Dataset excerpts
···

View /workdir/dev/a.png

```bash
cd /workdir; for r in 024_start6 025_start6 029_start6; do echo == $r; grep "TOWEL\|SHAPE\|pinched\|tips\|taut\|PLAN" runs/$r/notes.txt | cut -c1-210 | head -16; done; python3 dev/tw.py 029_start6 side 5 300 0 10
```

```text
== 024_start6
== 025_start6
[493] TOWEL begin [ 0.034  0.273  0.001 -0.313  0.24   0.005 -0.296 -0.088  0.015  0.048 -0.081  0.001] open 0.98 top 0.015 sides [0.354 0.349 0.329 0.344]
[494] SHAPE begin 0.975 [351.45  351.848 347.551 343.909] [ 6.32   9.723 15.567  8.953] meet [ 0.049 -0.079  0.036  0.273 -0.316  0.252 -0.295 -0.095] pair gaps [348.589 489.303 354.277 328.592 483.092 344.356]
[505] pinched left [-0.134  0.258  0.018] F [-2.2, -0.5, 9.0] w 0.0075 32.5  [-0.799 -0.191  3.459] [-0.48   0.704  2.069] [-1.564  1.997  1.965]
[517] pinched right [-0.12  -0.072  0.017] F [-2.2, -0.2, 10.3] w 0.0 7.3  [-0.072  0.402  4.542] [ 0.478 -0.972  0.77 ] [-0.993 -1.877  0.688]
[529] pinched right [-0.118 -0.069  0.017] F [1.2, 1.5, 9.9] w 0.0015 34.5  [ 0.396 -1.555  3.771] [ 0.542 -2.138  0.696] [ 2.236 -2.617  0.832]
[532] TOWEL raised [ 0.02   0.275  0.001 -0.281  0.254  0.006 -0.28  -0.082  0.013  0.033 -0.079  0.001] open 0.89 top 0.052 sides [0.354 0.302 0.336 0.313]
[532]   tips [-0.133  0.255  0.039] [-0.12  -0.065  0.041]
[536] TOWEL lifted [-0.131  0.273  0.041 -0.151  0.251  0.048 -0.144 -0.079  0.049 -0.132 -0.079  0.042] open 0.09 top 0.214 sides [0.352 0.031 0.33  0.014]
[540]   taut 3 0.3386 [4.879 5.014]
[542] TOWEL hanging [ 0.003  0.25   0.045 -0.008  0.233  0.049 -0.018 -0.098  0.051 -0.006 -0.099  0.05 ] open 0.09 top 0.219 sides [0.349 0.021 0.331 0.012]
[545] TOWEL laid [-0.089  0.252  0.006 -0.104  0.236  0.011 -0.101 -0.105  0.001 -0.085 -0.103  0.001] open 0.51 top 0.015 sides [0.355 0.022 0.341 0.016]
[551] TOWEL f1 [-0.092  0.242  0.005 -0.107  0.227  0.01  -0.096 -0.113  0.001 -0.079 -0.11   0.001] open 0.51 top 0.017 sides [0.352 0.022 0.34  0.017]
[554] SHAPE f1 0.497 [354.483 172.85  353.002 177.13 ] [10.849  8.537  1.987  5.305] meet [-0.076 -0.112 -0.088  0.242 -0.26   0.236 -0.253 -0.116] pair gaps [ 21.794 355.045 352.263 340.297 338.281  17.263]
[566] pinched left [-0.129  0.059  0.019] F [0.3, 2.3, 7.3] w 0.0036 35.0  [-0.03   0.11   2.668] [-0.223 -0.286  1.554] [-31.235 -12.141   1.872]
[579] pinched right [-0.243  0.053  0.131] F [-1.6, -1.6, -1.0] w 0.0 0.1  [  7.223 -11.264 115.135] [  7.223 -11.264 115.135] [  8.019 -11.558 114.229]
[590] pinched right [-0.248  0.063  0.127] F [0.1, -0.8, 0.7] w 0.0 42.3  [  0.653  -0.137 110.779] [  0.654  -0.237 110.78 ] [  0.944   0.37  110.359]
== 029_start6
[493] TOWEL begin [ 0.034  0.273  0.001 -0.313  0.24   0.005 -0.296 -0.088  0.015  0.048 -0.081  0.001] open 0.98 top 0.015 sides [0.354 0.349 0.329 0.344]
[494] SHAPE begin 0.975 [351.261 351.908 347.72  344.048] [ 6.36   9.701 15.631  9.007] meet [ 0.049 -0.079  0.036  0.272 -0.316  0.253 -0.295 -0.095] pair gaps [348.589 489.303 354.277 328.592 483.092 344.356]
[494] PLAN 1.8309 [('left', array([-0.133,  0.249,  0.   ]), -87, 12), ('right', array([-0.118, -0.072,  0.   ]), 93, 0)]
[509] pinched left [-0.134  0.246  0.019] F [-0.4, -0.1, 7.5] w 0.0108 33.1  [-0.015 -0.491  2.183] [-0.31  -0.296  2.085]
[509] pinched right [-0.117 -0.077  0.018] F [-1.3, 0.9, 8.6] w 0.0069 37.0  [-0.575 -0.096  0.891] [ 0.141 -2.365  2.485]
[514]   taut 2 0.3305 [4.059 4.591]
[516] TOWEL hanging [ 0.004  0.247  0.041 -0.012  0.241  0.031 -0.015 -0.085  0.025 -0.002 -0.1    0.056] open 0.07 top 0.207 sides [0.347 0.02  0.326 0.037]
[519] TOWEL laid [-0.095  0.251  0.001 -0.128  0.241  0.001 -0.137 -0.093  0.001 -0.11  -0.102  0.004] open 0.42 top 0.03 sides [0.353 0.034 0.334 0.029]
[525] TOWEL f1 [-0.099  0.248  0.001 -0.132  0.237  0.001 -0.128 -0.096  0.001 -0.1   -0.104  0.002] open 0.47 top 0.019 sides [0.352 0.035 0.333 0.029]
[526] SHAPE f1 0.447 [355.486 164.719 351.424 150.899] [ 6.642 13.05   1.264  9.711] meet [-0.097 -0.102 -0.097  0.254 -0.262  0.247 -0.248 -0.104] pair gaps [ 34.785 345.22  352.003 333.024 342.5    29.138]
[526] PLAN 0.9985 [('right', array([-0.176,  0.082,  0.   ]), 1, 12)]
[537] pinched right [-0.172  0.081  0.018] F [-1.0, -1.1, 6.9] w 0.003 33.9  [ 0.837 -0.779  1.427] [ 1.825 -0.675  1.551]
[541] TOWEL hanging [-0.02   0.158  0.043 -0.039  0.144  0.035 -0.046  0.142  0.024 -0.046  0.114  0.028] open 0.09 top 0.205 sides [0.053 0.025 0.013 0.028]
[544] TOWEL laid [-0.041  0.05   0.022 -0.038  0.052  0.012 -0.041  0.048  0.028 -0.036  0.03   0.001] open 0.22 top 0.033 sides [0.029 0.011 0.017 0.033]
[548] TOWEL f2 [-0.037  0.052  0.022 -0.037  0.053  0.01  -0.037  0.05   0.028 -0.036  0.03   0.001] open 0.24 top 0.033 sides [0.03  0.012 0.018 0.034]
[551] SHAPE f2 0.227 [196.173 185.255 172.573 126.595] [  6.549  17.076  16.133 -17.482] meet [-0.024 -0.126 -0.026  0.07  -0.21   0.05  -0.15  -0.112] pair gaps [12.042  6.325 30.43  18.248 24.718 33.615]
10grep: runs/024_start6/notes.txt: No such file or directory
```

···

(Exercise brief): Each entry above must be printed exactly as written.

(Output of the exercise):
View /workdir/dev/a.png

```bash
cd /workdir; for r in 024_start6 025_start6 029_start6; do echo == $r; grep "TOWEL\|SHAPE\|pinched\|tips\|taut\|PLAN" runs/$r/notes.txt | cut -c1-210 | head -16; done; python3 dev/tw.py 029_start6 side 5 300 0 10
```

```text
== 024_start6
== 025_start6
[493] TOWEL begin [ 0.034  0.273  0.001 -0.313  0.24   0.005 -0.296 -0.088  0.015  0.048 -0.081  0.001] open 0.98 top 0.015 sides [0.354 0.349 0.329 0.344]
[494] SHAPE begin 0.975 [351.45  351.848 347.551 343.909] [ 6.32   9.723 15.567  8.953] meet [ 0.049 -0.079  0.036  0.273 -0.316  0.252 -0.295 -0.095] pair gaps [348.589 489.303 354.277 328.592 483.092 344.356]
[505] pinched left [-0.134  0.258  0.018] F [-2.2, -0.5, 9.0] w 0.0075 32.5  [-0.799 -0.191  3.459] [-0.48   0.704  2.069] [-1.564  1.997  1.965]
[517] pinched right [-0.12  -0.072  0.017] F [-2.2, -0.2, 10.3] w 0.0 7.3  [-0.072  0.402  4.542] [ 0.478 -0.972  0.77 ] [-0.993 -1.877  0.688]
[529] pinched right [-0.118 -0.069  0.017] F [1.2, 1.5, 9.9] w 0.0015 34.5  [ 0.396 -1.555  3.771] [ 0.542 -2.138  0.696] [ 2.236 -2.617  0.832]
[532] TOWEL raised [ 0.02   0.275  0.001 -0.281  0.254  0.006 -0.28  -0.082  0.013  0.033 -0.079  0.001] open 0.89 top 0.052 sides [0.354 0.302 0.336 0.313]
[532]   tips [-0.133  0.255  0.039] [-0.12  -0.065  0.041]
[536] TOWEL lifted [-0.131  0.273  0.041 -0.151  0.251  0.048 -0.144 -0.079  0.049 -0.132 -0.079  0.042] open 0.09 top 0.214 sides [0.352 0.031 0.33  0.014]
[540]   taut 3 0.3386 [4.879 5.014]
[542] TOWEL hanging [ 0.003  0.25   0.045 -0.008  0.233  0.049 -0.018 -0.098  0.051 -0.006 -0.099  0.05 ] open 0.09 top 0.219 sides [0.349 0.021 0.331 0.012]
[545] TOWEL laid [-0.089  0.252  0.006 -0.104  0.236  0.011 -0.101 -0.105  0.001 -0.085 -0.103  0.001] open 0.51 top 0.015 sides [0.355 0.022 0.341 0.016]
[551] TOWEL f1 [-0.092  0.242  0.005 -0.107  0.227  0.01  -0.096 -0.113  0.001 -0.079 -0.11   0.001] open 0.51 top 0.017 sides [0.352 0.022 0.34  0.017]
[554] SHAPE f1 0.497 [354.483 172.85  353.002 177.13 ] [10.849  8.537  1.987  5.305] meet [-0.076 -0.112 -0.088  0.242 -0.26   0.236 -0.253 -0.116] pair gaps [ 21.794 355.045 352.263 340.297 338.281  17.263]
[566] pinched left [-0.129  0.059  0.019] F [0.3, 2.3, 7.3] w 0.0036 35.0  [-0.03   0.11   2.668] [-0.223 -0.286  1.554] [-31.235 -12.141   1.872]
[579] pinched right [-0.243  0.053  0.131] F [-1.6, -1.6, -1.0] w 0.0 0.1  [  7.223 -11.264 115.135] [  7.223 -11.264 115.135] [  8.019 -11.558 114.229]
[590] pinched right [-0.248  0.063  0.127] F [0.1, -0.8, 0.7] w 0.0 42.3  [  0.653  -0.137 110.779] [  0.654  -0.237 110.78 ] [  0.944   0.37  110.359]
== 029_start6
[493] TOWEL begin [ 0.034  0.273  0.001 -0.313  0.24   0.005 -0.296 -0.088  0.015  0.048 -0.081  0.001] open 0.98 top 0.015 sides [0.354 0.349 0.329 0.344]
[494] SHAPE begin 0.975 [351.261 351.908 347.72  344.048] [ 6.36   9.701 15.631  9.007] meet [ 0.049 -0.079  0.036  0.272 -0.316  0.253 -0.295 -0.095] pair gaps [348.589 489.303 354.277 328.592 483.092 344.356]
[494] PLAN 1.8309 [('left', array([-0.133,  0.249,  0.   ]), -87, 12), ('right', array([-0.118, -0.072,  0.   ]), 93, 0)]
[509] pinched left [-0.134  0.246  0.019] F [-0.4, -0.1, 7.5] w 0.0108 33.1  [-0.015 -0.491  2.183] [-0.31  -0.296  2.085]
[509] pinched right [-0.117 -0.077  0.018] F [-1.3, 0.9, 8.6] w 0.0069 37.0  [-0.575 -0.096  0.891] [ 0.141 -2.365  2.485]
[514]   taut 2 0.3305 [4.059 4.591]
[516] TOWEL hanging [ 0.004  0.247  0.041 -0.012  0.241  0.031 -0.015 -0.085  0.025 -0.002 -0.1    0.056] open 0.07 top 0.207 sides [0.347 0.02  0.326 0.037]
[519] TOWEL laid [-0.095  0.251  0.001 -0.128  0.241  0.001 -0.137 -0.093  0.001 -0.11  -0.102  0.004] open 0.42 top 0.03 sides [0.353 0.034 0.334 0.029]
[525] TOWEL f1 [-0.099  0.248  0.001 -0.132  0.237  0.001 -0.128 -0.096  0.001 -0.1   -0.104  0.002] open 0.47 top 0.019 sides [0.352 0.035 0.333 0.029]
[526] SHAPE f1 0.447 [355.486 164.719 351.424 150.899] [ 6.642 13.05   1.264  9.711] meet [-0.097 -0.102 -0.097  0.254 -0.262  0.247 -0.248 -0.104] pair gaps [ 34.785 345.22  352.003 333.024 342.5    29.138]
[526] PLAN 0.9985 [('right', array([-0.176,  0.082,  0.   ]), 1, 12)]
[537] pinched right [-0.172  0.081  0.018] F [-1.0, -1.1, 6.9] w 0.003 33.9  [ 0.837 -0.779  1.427] [ 1.825 -0.675  1.551]
[541] TOWEL hanging [-0.02   0.158  0.043 -0.039  0.144  0.035 -0.046  0.142  0.024 -0.046  0.114  0.028] open 0.09 top 0.205 sides [0.053 0.025 0.013 0.028]
[544] TOWEL laid [-0.041  0.05   0.022 -0.038  0.052  0.012 -0.041  0.048  0.028 -0.036  0.03   0.001] open 0.22 top 0.033 sides [0.029 0.011 0.017 0.033]
[548] TOWEL f2 [-0.037  0.052  0.022 -0.037  0.053  0.01  -0.037  0.05   0.028 -0.036  0.03   0.001] open 0.24 top 0.033 sides [0.03  0.012 0.018 0.034]
[551] SHAPE f2 0.227 [196.173 185.255 172.573 126.595] [  6.549  17.076  16.133 -17.482] meet [-0.024 -0.126 -0.026  0.07  -0.21   0.05  -0.15  -0.112] pair gaps [12.042  6.325 30.43  18.248 24.718 33.615]
10grep: runs/024_start6/notes.txt: No such file or directory
```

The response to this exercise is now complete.